El oxidado carguero, cuyo nombre apenas se leía bajo capas de pintura descascarada, comenzó a navegar lentamente hacia el sur, impulsado por un motor que tosía más que respiraba. Aiko, Volkhov, Amber y Arkadi se encontraban de pie en la cubierta, contemplando la desvanecida silueta de Hong Kong. La frustración había mutado en una aceptación pétrea.

—Tres meses, mínimo —murmuró Volkhov, pasándose una mano por el cabello—. Tres meses a esta velocidad ridícula para cruzar medio planeta. Arkadi, si no estuvieras tan... agotado, te obligaría a movernos.

—Las cosas suceden por una razón, Sergei —respondió Arkadi, apoyado tranquilamente contra un poste, disfrutando del sol—. La prisa nos llevó al engaño. La lentitud nos enseñará paciencia.

El primer gran problema no fue la seguridad o la amenaza externa, sino la logística interna: ninguno sabía pilotar la barcaza. El capitán había dejado claro que su tripulación era mínima y no iban a asistir a los "nuevos dueños" del carguero.

Aiko podía cortar el acero y Volkhov podía regenerarse, pero no sabían leer una carta náutica.

—Mi abuelo era marinero en los puertos de Fuzhou —confesó Amber, con un suspiro de resignación—. Me enseñó a leer los vientos y a manejar el timón para mantener el rumbo básico en aguas tranquilas. Es suficiente para que no choquemos contra una isla.

Y así fue como Amber, la maestra de la biológica y la toxicología avanzada, se convirtió en la capitana de un barco oxidado.

Los primeros siete días fueron una tortura.

Amber, con ojeras profundas que contrastaban con sus ojos ámbar, pasaba la mayor parte del tiempo en el timón, luchando contra la inercia de la barcaza y vigilando la aguja de la brújula. Sus conocimientos eran rudimentarios y el esfuerzo la agotaba mentalmente.

Volkhov, el epítome del autocontrol, era víctima de la peor de las enfermedades: el mareo. Su super-regeneración no lo eximía de las nauseas brutales causadas por el constante vaivén del mar. El hombre que se había levantado de una decapitación ahora luchaba por no vomitar sobre la cubierta.

Aiko, fue afectada por la falta de alimento. La despensa de la barcaza estaba prácticamente vacía, salvo por provisiones podridas o insectos. El hambre la estaba llevando al delirio, sus músculos fuertes gritaban por proteínas, y en las noches, aullaba en voz baja en su camarote, soñando con filetes y arroz.

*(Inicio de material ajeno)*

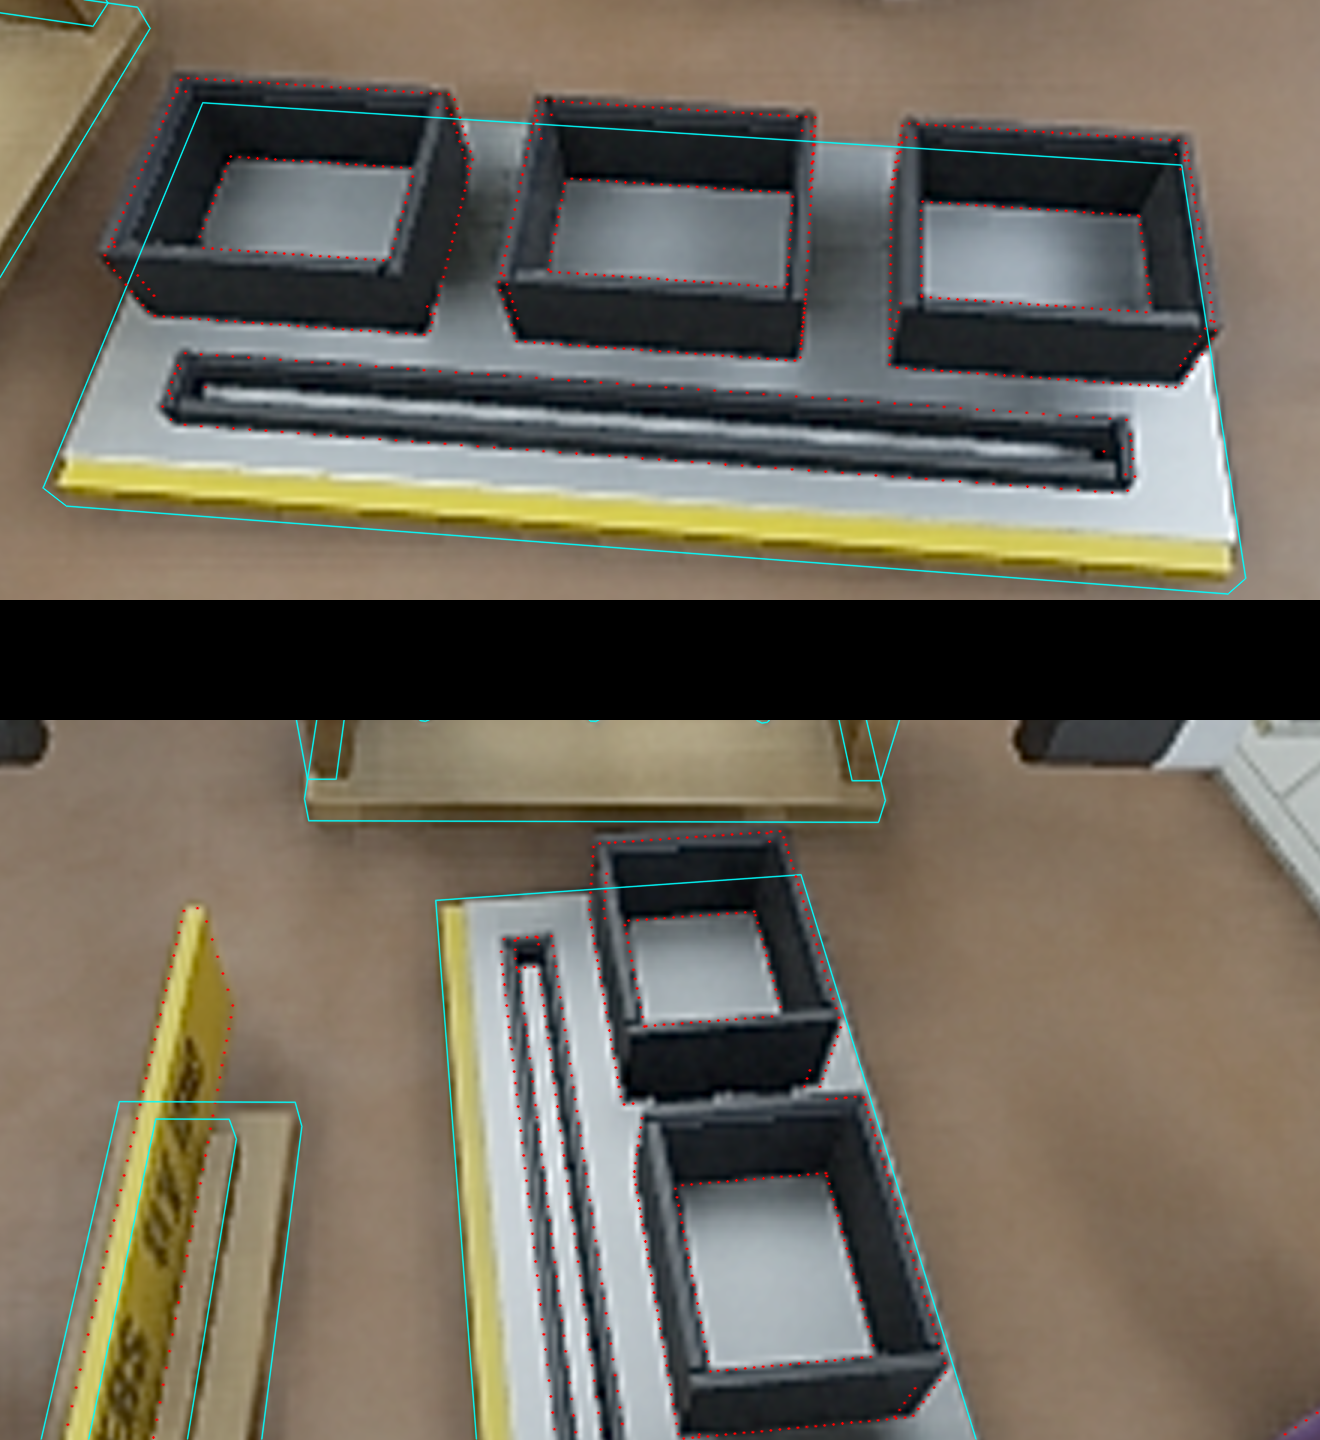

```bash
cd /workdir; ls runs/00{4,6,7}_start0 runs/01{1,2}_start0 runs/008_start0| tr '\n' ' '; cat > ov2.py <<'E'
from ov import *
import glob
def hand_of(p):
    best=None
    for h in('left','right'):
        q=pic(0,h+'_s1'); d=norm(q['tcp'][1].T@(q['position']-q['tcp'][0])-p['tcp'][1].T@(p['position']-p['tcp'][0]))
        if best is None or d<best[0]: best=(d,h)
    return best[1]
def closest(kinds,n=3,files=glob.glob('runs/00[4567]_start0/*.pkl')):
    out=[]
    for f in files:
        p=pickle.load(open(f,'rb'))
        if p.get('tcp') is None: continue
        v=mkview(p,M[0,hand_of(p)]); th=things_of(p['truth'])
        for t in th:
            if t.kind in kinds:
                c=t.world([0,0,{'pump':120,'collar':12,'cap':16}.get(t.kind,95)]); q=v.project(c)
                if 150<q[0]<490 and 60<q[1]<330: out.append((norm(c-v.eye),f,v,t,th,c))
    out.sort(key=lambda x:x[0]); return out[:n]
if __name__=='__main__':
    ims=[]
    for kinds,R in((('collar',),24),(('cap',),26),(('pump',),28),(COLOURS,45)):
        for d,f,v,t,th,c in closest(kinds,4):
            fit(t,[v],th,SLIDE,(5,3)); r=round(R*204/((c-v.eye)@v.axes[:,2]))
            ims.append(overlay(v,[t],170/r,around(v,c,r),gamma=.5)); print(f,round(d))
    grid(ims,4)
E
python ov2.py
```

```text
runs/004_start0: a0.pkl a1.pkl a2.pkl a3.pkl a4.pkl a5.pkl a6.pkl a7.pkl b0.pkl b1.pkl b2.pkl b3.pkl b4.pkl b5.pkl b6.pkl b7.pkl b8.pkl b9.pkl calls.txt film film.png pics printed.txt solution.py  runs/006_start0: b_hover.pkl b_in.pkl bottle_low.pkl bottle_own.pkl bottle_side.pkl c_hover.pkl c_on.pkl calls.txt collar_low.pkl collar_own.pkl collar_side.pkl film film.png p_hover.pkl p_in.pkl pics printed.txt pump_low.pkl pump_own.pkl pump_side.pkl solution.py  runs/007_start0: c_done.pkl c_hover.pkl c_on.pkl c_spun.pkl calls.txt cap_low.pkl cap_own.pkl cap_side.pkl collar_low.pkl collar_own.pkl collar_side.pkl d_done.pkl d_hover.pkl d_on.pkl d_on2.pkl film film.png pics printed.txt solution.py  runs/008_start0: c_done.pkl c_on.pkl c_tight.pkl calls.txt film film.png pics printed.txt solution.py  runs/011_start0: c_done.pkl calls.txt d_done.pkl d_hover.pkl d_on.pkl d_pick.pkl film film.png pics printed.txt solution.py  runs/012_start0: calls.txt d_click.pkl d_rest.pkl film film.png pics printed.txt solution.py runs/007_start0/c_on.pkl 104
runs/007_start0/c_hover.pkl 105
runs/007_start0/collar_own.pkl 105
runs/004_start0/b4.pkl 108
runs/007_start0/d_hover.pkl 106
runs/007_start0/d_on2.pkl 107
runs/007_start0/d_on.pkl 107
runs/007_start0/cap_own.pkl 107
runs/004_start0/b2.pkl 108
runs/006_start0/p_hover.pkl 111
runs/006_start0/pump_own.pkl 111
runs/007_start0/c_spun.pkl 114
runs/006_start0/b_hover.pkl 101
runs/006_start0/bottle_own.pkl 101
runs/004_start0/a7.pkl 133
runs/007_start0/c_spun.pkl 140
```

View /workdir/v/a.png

—Creo que vi un dragón de carne volando sobre el agua —balbuceó Aiko un día, señalando un horizonte vacío. Volkhov, pálido y sudoroso, solo pudo gemir en respuesta.

En el clímax de esta miseria humana, los tres se encontraron a media mañana en la cubierta, agotados, hambrientos y malolientes. Sus miradas se desviaron hacia la figura de Arkadi Rubaskoj, quien estaba sentado cómodamente en un cajón de madera, con las piernas cruzadas y una expresión de absoluta placidez.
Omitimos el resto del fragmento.